Traders pointed to links between some of the companies and Lerado Financial Group Company — a brokerage that is under regulatory investigation. Hong Kong’s securities regulator suspended trading in Lerado’s shares on June 6, alleging that a company circular dated October 2015 included “materially false, incomplete or misleading information”.

Lerado had previously disclosed an investment in China Jicheng. As at Dec 31, the brokerage owned almost 1.5 billion shares in China Jicheng.

At the heart of the dramatic crash was a report titled “The Enigma Network: 50 stocks not to own”. The report was issued six weeks ago by activist investor David Webb, who is also a former director of Hong Kong Exchanges and Clearing (HKEx). In his report, Webb argued that the companies were entwined in a complex web of cross-shareholdings that had pushed their valuations to unsustainable levels.

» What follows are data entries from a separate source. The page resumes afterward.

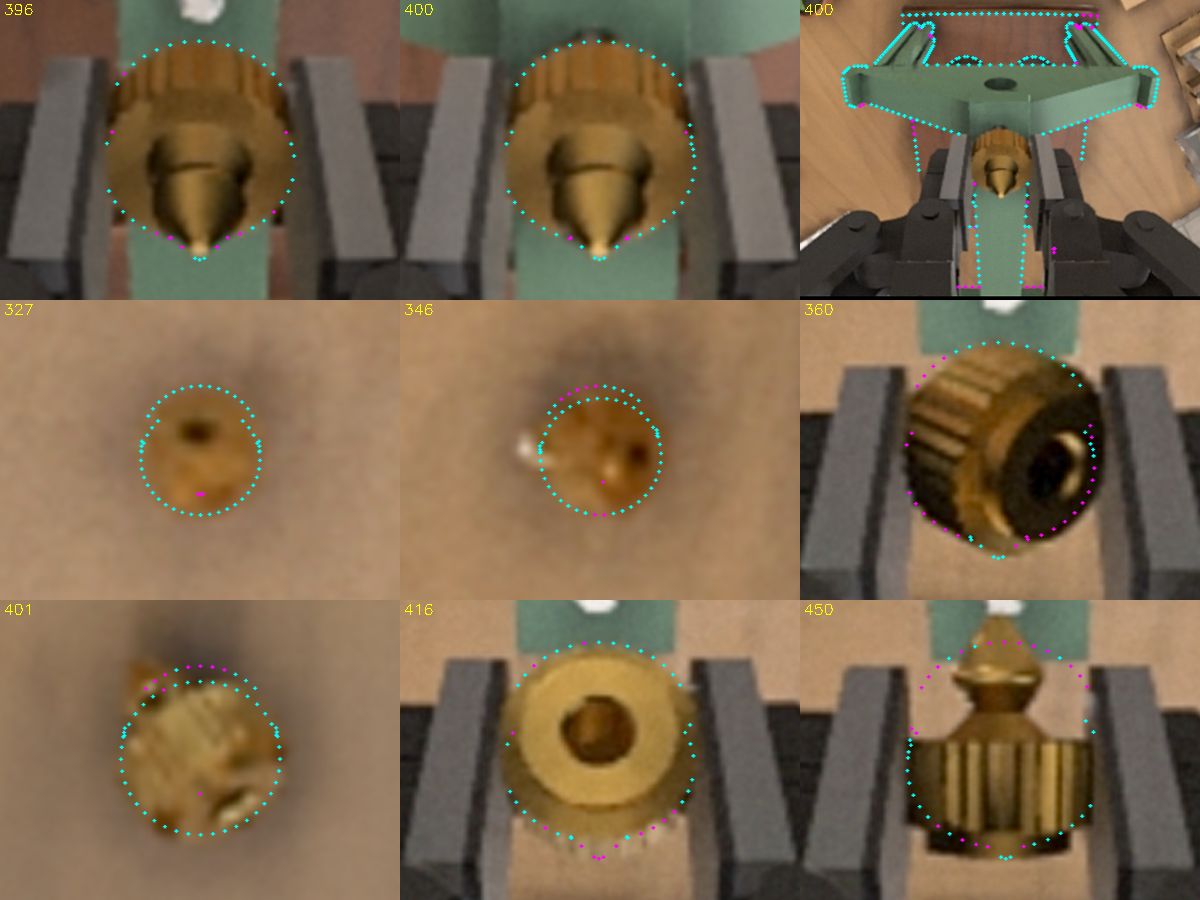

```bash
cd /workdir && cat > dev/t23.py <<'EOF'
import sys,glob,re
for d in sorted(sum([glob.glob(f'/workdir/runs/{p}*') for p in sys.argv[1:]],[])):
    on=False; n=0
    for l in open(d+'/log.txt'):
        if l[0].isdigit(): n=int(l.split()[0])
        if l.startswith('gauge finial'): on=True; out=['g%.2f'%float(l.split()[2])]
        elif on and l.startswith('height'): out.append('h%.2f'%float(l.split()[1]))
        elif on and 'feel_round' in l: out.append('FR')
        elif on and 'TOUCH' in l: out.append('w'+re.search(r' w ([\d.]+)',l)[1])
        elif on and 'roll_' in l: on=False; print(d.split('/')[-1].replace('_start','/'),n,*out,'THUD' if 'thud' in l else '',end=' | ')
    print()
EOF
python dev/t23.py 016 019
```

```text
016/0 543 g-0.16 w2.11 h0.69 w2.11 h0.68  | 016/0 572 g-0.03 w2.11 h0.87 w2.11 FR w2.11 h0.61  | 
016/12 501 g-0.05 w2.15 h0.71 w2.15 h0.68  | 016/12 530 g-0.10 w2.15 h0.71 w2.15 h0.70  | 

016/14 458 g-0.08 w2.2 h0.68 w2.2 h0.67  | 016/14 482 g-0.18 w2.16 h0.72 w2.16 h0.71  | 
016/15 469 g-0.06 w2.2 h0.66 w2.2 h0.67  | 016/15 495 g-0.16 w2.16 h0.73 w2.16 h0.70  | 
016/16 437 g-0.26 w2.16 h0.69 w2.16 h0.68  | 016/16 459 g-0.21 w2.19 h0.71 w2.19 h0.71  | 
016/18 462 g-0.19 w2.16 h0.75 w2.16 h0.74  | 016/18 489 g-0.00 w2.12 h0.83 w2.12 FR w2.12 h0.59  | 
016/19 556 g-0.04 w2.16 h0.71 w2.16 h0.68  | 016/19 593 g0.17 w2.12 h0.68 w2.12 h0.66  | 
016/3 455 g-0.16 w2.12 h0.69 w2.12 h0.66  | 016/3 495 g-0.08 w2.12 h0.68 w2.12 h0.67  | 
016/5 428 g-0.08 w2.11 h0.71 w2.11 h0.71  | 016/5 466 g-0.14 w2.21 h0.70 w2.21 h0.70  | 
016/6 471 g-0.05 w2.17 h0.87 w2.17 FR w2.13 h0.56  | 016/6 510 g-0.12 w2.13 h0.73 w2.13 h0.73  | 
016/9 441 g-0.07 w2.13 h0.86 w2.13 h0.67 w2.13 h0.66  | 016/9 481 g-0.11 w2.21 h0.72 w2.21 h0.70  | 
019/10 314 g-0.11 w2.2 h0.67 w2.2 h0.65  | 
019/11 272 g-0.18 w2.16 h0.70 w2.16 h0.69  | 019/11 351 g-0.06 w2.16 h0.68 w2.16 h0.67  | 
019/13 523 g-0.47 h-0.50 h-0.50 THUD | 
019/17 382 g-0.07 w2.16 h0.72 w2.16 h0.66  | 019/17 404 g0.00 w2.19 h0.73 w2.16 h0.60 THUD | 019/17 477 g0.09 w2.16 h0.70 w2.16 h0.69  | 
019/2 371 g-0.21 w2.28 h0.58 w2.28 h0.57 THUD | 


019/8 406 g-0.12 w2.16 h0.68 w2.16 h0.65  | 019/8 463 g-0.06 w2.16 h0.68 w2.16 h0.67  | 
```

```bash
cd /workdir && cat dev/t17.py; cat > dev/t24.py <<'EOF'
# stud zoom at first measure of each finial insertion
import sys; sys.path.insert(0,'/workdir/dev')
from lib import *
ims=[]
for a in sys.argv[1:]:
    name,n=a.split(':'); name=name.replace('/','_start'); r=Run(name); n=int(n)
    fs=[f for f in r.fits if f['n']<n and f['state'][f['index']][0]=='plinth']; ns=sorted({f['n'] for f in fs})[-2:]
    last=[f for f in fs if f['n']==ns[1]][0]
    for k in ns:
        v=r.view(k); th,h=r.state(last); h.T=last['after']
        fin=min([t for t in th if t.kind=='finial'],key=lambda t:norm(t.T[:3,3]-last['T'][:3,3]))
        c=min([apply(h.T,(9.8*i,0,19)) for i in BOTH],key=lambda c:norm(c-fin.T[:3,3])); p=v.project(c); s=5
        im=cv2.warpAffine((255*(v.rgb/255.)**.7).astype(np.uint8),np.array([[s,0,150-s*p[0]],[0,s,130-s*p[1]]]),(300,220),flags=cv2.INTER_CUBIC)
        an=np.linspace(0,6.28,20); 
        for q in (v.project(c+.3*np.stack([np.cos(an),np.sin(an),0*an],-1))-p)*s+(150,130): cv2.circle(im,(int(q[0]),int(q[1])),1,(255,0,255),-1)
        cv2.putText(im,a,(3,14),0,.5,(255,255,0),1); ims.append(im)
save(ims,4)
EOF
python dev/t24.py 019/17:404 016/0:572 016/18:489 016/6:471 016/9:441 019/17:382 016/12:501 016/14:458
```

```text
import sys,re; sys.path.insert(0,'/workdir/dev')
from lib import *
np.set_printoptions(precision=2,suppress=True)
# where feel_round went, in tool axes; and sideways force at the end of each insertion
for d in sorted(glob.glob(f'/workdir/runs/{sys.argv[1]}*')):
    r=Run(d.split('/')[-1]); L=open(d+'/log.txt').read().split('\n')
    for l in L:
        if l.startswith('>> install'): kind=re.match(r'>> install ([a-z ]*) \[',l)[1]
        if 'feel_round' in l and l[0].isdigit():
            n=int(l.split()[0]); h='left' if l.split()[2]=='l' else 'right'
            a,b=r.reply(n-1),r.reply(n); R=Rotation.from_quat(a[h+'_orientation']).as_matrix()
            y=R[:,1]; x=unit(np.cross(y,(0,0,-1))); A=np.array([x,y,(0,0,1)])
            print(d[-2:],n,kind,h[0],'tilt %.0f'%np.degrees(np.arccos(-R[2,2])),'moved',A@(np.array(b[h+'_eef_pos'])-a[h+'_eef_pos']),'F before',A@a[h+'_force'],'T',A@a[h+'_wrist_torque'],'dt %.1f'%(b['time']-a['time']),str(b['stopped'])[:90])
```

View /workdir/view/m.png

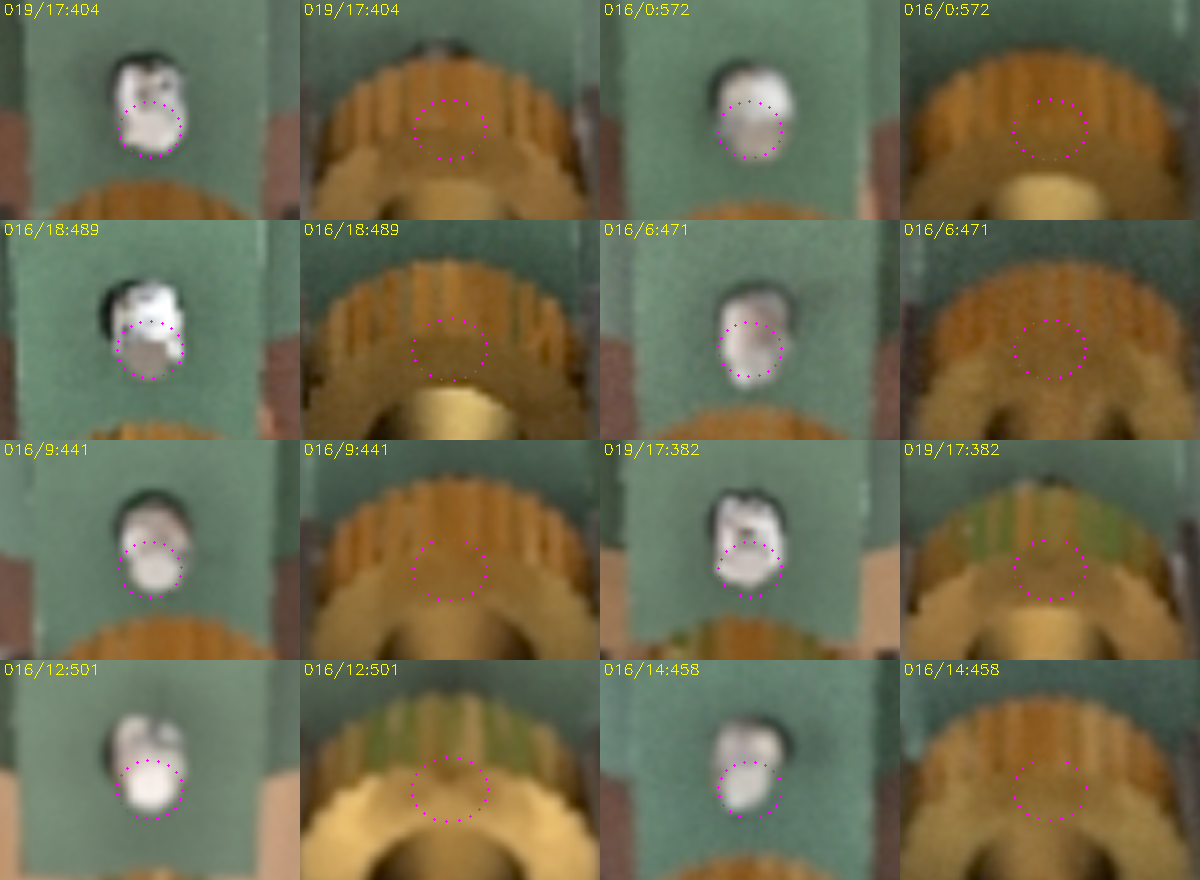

The stocks highlighted by Webb in his report accounted for all but three of the 20 biggest losers in Hong Kong on June 27. Thirty- eight of the 50 stocks flagged by Webb declined.

Earlier this month, HKEx had proposed sweeping changes to the scandal-hit GEM. These included higher minimum market value requirements and tighter rules on when controlling shareholders could sell their stakes.

Euro posts biggest single-day gain
The euro surged to a one-year high against the dollar in a year, after European Central Bank president Mario Draghi hinted in a speech at a central bank conference in Portugal that the ECB might start winding down its stimulus programme in response to better recovery in the European Union.

Investors reacted to Draghi’s comments by buying euros and selling eurozone bonds. The euro reached US$1.1426 on June 29. The currency is up 8.1% against the US dollar this year. The yield on government debt in countries such as Germany and Italy also rose sharply.

What to look out for
On July 3, Singapore will release the Purchasing Managers’ Index for June. On July 6, the US Federal Reserve will release minutes of the Federal Open Market Committee meeting ended on June 14.